Changing the version of Emacs for your local purposes is a very simple
procedure, a matter of running a Lisp function in admin.el and then
rebuilding.  If you need to have multiple XX.YY versions of Emacs
installed with the same XX.YY, just set the version to be XX.YY.zz,
with zz chosen by you, and then rebuild and install.  It's very simple.

> This was especially relevant
> when testing alternative ports, such as ns versus carbon, different toolkits,
> and when hunting bugs or testing features that required a longer run-time
> to exercise.

Files produced by the build that are architecture-dependent are
installed in architecture-specific subdirectories or /usr/local, so
you can have several Emacs versions on the same machine compiled for
different architectures, let alone different configurations.
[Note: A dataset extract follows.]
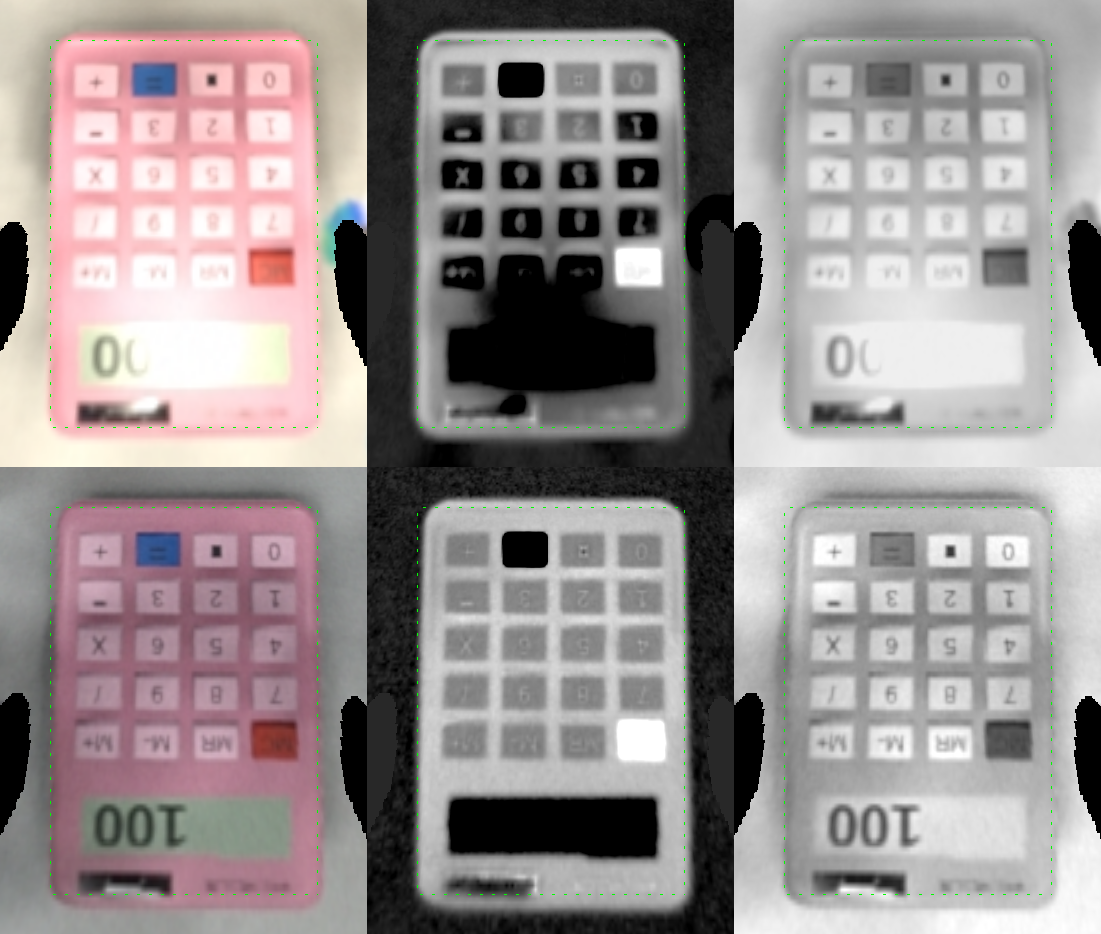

> The key thing I was trying to convey is just this: a commonly used platform
> keeps all of these relevant files in a non-shared, non-central, 
> non-source-tree
> hierarchy, then arranges on startup to find these directories and set 
> appropriate
> elisp vars to DTRT. If one wants to change the process of finding sources in 
> emacs, and one wants to support macOS, one should expect a little extra
> effort needed on that platform.

I don't think we need to learn anything from macOS in this area.  Our
current installation system solves these issues in a different manner,
but it does solve them, and the solutions are simple, easy to
understand, and easy to use (unlike macOS solutions that are so
obscure and complex that even macOS users here don't really understand
all their quirks).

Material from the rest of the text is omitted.